Mumbai: The Reserve Bank of India (RBI) has approved a proposal to restructure around Rs30,000 crore of food credit given to Punjab state agencies, said two bankers with direct knowledge of the development.
The Rs30,000-crore amount is the mismatch between food stocks available in Punjab warehouses and loans granted over the past decade.
According to the proposal, a State Bank of India-led (SBI-led) consortium of 68 banks will convert the cash credit limit worth Rs30,000 crore into a 20-year term loan at a lower interest rate of 8.25%. Cash credit is a short-term cash loan to a company and typically attracts higher interest rates.
However, the central bank has not yet agreed to the banks’ request to write back provisions made against their exposure to the Punjab state procurement agencies. In April, RBI had first asked banks to set aside 15% provisions in two instalments against these missing stocks, which was calculated at Rs12,000 crore at that time.
Spokespeople for RBI and SBI declined to comment. Emails sent to Punjab government officials were unanswered.
“Restructuring loans given to Punjab procurements is positive for the banking system as they will start accruing income on these loans. But such dispensations should not set a precedent for other states in future,” said Karthik Srinivasan, senior vice-president and co-head of financial sector ratings, Icra Ltd.
Food credit is disbursed by banks to the Food Corporation of India (FCI) and various state government agencies for buying, stocking and distributing food grains. At the end of June, outstanding food credit was about Rs1 trillion, a fraction of the Rs72.9 trillion bank loans. Punjab, the grain bowl of India, has the single highest share among states in food credit.
While SBI, the country’s largest lender, leads in disbursing food credit, RBI assesses the quantum of credit to be disbursed in each season and the limit for each bank.
Earlier, FCI, which buys food grains, used to pay the agencies which then repaid their dues. However, from 2014, FCI directly credits the banks for the food grain it purchases against the Punjab government’s line of credit.
These loans, given to both FCI and procurement agencies, are considered fully secure as it has the backing of the sovereign guarantee. But this episode has challenged those assumptions.
It comes at a time when the Basel Committee on Banking Supervision is asking whether sovereign risk is truly risk-free and debating changes to the global regulatory framework by increasing the capital requirement on sovereign bonds.
“This is a very live issue with standard-setting bodies. Even if a low 2% and 5% risk weight respectively on the bank holdings of central and state government securities is assumed, the banking system may be required to hold around Rs6,000 crore of capital on this count alone,” RBI deputy governor S.S. Mundra said at the SBI Banking & Economic Conclave on 30 September.
“While we are resisting the proposals during negotiations, the state governments have to be extremely cautious as any irresponsible act on their part could have repercussions both for our arguments and also for instruments that can be treated as eligible under LCR (liquidity coverage ratio) framework,” he warned.

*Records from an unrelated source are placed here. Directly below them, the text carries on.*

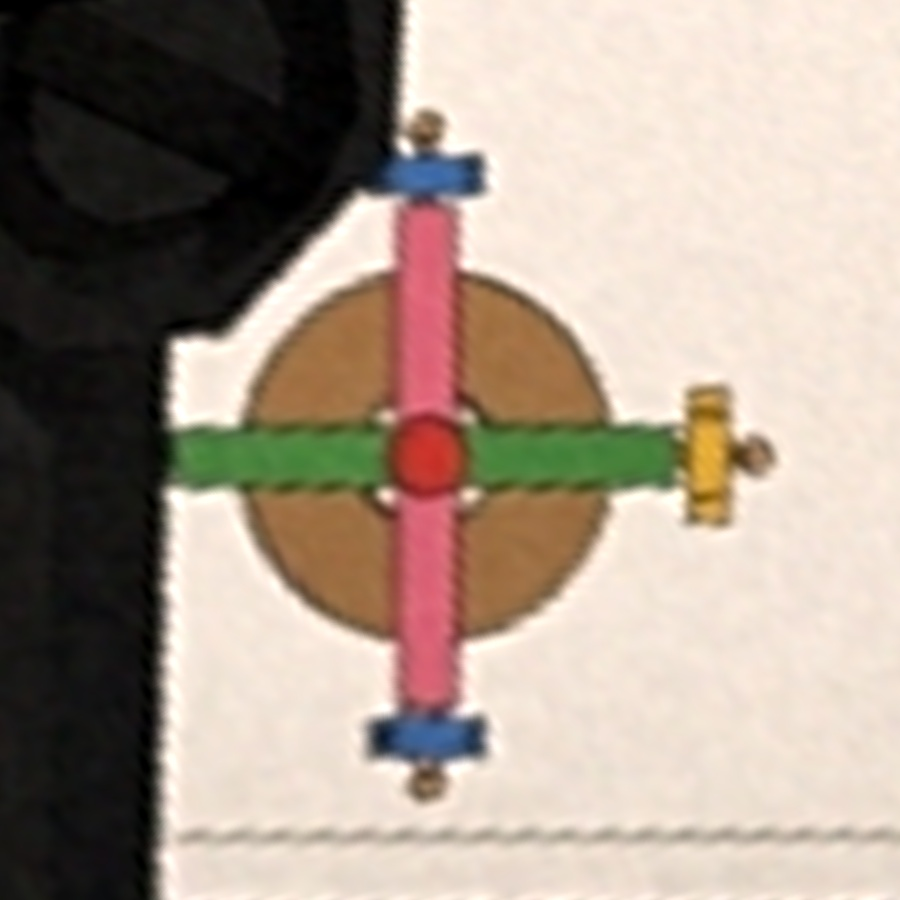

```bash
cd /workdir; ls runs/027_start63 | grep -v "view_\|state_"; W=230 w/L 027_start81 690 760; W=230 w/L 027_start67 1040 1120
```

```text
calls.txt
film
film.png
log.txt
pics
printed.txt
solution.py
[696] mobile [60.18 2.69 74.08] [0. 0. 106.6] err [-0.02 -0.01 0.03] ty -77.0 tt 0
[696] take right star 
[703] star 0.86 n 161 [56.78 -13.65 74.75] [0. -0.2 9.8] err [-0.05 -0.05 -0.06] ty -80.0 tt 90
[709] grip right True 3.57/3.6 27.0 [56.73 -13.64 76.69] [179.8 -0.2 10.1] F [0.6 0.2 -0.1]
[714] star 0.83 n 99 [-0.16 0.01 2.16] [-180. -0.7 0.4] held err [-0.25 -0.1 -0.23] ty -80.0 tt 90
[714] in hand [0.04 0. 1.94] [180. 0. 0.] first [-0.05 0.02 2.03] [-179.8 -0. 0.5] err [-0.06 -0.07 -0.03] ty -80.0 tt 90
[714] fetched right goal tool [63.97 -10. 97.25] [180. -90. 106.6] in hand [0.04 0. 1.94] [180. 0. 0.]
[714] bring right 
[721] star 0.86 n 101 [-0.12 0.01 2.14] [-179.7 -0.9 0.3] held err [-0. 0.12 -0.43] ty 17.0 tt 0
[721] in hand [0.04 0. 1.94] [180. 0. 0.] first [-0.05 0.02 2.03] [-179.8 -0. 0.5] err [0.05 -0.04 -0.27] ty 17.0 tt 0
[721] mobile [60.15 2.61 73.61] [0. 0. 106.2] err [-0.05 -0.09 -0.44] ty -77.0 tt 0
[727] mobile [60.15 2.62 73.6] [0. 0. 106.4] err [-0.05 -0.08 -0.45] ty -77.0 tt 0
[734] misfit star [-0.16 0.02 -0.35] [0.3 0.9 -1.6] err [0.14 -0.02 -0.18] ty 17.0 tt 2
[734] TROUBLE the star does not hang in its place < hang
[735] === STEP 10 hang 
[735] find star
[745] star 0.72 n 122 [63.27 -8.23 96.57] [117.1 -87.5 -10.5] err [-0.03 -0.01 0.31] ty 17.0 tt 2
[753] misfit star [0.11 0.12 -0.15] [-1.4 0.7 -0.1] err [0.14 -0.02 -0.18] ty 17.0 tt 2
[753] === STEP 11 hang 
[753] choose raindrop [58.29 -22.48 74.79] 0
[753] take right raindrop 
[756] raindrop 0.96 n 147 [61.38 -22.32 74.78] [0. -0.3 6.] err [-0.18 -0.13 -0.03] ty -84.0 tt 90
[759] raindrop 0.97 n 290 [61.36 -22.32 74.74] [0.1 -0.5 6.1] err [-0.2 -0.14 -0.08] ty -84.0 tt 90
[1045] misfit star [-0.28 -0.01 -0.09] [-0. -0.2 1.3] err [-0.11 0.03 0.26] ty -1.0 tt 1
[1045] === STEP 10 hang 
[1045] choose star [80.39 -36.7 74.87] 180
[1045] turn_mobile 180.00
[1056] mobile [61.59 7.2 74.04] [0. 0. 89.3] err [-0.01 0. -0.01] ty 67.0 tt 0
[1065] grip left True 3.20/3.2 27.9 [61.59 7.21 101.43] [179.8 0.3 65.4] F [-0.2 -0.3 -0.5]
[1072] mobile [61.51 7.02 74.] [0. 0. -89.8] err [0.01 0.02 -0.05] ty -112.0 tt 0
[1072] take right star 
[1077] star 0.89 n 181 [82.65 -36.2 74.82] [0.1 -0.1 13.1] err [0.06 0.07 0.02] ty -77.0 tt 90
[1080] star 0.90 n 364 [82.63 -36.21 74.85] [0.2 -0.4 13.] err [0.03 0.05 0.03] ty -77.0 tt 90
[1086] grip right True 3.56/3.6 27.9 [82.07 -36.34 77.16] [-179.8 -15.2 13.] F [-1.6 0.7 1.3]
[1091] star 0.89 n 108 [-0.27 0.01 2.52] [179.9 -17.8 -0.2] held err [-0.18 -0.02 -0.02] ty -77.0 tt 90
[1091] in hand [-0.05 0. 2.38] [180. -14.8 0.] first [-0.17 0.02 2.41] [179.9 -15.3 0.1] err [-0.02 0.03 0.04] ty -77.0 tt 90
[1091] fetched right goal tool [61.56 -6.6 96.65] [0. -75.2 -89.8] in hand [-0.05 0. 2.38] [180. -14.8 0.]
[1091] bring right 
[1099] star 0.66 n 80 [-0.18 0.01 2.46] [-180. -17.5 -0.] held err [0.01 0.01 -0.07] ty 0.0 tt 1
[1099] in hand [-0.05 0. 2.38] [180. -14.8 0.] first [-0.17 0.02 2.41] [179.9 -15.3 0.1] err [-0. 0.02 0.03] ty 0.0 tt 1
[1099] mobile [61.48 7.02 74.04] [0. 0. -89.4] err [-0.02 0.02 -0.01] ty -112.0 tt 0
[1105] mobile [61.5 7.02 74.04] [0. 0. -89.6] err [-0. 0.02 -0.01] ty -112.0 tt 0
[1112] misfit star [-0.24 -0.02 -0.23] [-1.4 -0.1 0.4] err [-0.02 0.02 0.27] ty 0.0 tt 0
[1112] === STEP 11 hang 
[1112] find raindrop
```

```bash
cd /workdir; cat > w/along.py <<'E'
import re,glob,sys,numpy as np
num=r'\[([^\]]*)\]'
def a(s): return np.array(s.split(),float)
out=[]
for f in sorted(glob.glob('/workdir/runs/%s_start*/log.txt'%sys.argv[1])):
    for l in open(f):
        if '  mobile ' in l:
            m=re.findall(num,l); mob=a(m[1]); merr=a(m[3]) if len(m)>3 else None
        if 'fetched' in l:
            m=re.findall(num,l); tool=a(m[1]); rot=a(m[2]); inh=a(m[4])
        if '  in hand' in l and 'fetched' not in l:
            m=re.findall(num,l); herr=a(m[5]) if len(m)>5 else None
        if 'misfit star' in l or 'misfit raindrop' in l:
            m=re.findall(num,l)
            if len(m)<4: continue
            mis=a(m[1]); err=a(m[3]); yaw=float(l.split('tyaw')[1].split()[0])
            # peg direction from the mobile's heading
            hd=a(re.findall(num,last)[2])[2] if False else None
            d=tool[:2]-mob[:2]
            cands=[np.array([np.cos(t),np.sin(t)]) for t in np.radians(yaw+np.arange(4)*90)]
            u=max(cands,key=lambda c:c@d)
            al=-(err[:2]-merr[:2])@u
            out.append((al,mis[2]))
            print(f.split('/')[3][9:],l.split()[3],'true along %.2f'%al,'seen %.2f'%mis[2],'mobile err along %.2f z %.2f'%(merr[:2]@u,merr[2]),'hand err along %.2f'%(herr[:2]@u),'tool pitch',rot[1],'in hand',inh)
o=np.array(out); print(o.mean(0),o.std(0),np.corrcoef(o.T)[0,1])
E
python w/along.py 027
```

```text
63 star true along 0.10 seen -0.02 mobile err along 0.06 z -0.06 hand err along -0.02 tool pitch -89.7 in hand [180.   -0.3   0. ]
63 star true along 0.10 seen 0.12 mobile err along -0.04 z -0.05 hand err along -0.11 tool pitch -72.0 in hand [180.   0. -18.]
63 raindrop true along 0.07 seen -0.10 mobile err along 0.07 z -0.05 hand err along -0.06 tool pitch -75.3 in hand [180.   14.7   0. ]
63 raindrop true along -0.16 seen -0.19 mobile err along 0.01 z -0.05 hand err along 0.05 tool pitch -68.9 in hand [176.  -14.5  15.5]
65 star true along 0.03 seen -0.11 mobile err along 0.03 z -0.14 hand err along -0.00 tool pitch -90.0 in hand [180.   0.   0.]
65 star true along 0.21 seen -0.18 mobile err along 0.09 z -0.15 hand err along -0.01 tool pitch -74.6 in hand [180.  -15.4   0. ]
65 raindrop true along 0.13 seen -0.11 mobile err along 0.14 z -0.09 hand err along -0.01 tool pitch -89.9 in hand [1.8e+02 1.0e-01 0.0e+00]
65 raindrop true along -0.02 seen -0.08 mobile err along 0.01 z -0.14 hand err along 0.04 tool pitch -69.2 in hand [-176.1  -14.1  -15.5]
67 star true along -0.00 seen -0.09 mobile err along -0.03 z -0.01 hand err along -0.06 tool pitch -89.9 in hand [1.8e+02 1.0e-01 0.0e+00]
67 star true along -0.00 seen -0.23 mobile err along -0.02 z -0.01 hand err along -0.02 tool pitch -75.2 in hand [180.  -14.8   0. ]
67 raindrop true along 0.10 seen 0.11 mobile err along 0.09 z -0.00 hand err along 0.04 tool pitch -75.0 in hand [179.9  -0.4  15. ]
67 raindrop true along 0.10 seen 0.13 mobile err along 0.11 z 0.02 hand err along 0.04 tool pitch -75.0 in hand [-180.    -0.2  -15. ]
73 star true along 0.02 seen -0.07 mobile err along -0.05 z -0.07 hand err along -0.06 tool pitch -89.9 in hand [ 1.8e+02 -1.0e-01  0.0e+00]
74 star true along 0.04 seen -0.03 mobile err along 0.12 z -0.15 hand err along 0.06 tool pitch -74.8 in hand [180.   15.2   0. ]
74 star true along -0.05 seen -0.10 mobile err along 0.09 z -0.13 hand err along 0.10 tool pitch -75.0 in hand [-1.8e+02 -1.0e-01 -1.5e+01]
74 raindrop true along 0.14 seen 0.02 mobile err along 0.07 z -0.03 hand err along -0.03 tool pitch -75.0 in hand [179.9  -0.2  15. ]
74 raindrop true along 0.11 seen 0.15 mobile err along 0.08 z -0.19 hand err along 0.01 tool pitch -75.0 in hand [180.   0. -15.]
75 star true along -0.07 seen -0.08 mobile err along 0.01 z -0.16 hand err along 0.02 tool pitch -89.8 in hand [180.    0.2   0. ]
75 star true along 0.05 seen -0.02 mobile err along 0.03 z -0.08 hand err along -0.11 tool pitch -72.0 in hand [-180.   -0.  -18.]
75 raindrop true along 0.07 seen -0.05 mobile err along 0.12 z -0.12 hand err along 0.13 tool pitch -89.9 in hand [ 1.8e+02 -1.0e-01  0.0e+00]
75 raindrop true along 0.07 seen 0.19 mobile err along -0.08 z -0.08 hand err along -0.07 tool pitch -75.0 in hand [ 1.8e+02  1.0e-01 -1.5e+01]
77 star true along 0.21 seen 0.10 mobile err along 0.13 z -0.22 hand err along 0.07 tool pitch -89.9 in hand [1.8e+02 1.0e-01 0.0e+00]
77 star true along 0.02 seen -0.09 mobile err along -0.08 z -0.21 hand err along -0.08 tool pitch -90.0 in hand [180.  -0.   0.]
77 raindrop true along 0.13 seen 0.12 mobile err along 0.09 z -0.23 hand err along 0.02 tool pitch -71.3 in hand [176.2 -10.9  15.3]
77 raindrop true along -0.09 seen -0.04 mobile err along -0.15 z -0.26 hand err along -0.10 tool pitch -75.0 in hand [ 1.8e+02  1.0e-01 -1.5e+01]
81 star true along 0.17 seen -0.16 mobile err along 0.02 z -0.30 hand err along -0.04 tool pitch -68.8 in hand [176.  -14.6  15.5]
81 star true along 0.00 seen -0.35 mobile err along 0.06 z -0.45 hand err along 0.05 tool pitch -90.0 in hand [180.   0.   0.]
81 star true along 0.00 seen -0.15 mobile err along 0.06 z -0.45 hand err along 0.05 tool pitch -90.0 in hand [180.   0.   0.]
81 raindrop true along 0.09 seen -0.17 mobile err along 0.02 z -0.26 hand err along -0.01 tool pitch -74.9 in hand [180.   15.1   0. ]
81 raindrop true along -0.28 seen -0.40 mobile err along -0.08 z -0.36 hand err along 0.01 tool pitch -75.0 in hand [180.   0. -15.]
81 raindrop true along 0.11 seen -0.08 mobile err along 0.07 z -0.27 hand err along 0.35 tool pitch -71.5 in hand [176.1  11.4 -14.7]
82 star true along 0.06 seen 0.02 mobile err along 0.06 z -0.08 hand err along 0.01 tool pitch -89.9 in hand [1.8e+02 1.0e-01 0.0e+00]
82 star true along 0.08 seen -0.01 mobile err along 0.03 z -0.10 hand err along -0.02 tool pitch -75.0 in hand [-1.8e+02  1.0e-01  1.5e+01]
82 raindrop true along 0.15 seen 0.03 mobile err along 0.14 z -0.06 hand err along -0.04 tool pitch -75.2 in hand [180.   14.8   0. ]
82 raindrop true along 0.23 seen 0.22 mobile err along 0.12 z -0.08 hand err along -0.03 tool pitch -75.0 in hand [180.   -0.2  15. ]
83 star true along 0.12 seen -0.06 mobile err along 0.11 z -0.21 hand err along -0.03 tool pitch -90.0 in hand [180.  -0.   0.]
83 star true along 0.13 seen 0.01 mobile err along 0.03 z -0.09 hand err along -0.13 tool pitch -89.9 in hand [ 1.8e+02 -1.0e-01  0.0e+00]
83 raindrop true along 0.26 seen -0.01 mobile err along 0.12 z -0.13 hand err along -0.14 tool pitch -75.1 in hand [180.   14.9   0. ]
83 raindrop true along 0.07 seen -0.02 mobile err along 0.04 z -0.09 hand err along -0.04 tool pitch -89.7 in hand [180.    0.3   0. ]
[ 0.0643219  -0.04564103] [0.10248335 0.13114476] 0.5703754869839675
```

Indian lenders have to set aside 21% of deposits towards government bonds on their books in the form of a statutory liquidity ratio.
What makes the Punjab issue sensitive for banks is that the state is not exactly in the pink of health economically. It has been in the midst of a liquidity crisis over the past few years and is the highest user of RBI’s ways and means advances (WMA), a type of overdraft facility made available to state and central governments to meet temporary revenue mismatches, according to an India Ratings report.
While the state’s fiscal deficit as a proportion of its gross state domestic product is likely to be contained at 2.88% for the current fiscal, the quality of deficit has been a concern. About 2.4% of its gross state domestic product goes to finance interest payments, second only to West Bengal.